Am roughly in middle management. Can confirm. Basically I and everyone around me is trying to walk some line between take enough responsibility to get results (the primary thing you’re evaluated on) but don’t take so much that if something goes south you’ll be in trouble. Generally we don’t want the pain to fall on ICs (“individual contributor” employees whose scope of responsibility is ultimately limited to their own labor since they need sponsorship from someone else or a process to commit to big decisions) unless they messed up for reasons within their control.
I generally see the important split as who is responsible and who is accountable. Responsible means here something like “who has to do the work” and accountable means something like “who made the decision and thus gets the credit or blame”. ICs do well when they do a good job doing whatever they were told to do, even if it’s the wrong thing. Management-types do well when the outcomes generate whatever we think is good, usually whatever we believe is driving shareholder value or some proxy of it. ICs get in trouble when they are inefficient, make a lot of mistakes, or otherwise produce low quality work. Management-types are in trouble when they make the wrong call and do something that produces neutral or negative value for something the company is measuring.

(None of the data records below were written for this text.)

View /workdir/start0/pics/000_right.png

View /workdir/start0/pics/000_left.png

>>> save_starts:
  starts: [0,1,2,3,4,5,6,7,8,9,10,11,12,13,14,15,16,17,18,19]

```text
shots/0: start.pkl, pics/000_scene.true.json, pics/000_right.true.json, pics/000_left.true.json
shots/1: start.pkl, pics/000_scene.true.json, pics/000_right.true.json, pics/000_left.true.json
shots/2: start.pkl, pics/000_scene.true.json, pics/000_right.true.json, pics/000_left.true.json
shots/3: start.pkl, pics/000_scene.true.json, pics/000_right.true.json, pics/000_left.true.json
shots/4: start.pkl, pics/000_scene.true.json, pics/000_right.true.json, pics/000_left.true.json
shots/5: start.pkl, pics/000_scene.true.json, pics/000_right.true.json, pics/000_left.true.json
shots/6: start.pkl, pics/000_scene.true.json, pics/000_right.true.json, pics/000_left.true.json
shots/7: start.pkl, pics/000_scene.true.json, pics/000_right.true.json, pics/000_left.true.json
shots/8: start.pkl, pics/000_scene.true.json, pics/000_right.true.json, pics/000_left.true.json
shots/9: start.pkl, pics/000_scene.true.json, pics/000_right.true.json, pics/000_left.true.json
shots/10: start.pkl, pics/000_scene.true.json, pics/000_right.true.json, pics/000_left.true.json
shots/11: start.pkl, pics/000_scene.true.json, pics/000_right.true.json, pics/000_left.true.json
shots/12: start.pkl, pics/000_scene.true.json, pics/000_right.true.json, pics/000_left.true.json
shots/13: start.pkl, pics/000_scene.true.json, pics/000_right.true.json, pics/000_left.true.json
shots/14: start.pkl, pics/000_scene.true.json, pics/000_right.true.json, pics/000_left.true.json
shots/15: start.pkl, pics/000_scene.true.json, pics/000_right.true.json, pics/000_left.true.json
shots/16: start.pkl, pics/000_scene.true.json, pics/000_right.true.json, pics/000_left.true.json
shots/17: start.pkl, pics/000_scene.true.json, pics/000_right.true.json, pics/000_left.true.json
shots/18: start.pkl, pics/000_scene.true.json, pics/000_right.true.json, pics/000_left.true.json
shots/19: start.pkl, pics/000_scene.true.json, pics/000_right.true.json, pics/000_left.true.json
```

Basically I think all the maze stuff is just what happens when middle management manages to wirehead the organization so we’re no longer held accountable for mistakes. I’ve not actually seen much serious mazes in my life because I’ve mostly worked for startups of various sizes, and in startups there’s enough pressure from the executives on down to hold people accountable for stuff. I think it’s only if the executives get on board with duping the board and shareholders so they can wirehead that things fall apart.
I meant to be referring to “I think Moral Mazes is a misleading meme that itself contributes to the problem”. Why is it misleading? Why does it contribute to the problem? What evidence or reasoning leads you to believe that?
It’s the thing where an extreme mistake theorist comes up with epicycles that are increasingly implausible to explain why the system in question is layered mistakes rather than the much simpler one that it is a conflict. ‘moral mazes’ implies complexity and connotes the undecidability of morality.
Everyone I’ve seen be really into moral mazes as a concept takes a strongly conflict-theory approach to systems they believe are mazes. That the presence of the epicycles means there is no working with it and the whole system must be burned.
Now that I think about it, much of the purpose of the label could be to allow one to use conflict theory modalities on a system that won’t acknowledge (and may genuinely not see) the conflict. Zvi’s Out To Get You posts certainly seem to be that.
(Fwiw, I thought I knew what you meant with your top level comment, but this elaboration wasn’t what I expected and is much more interesting).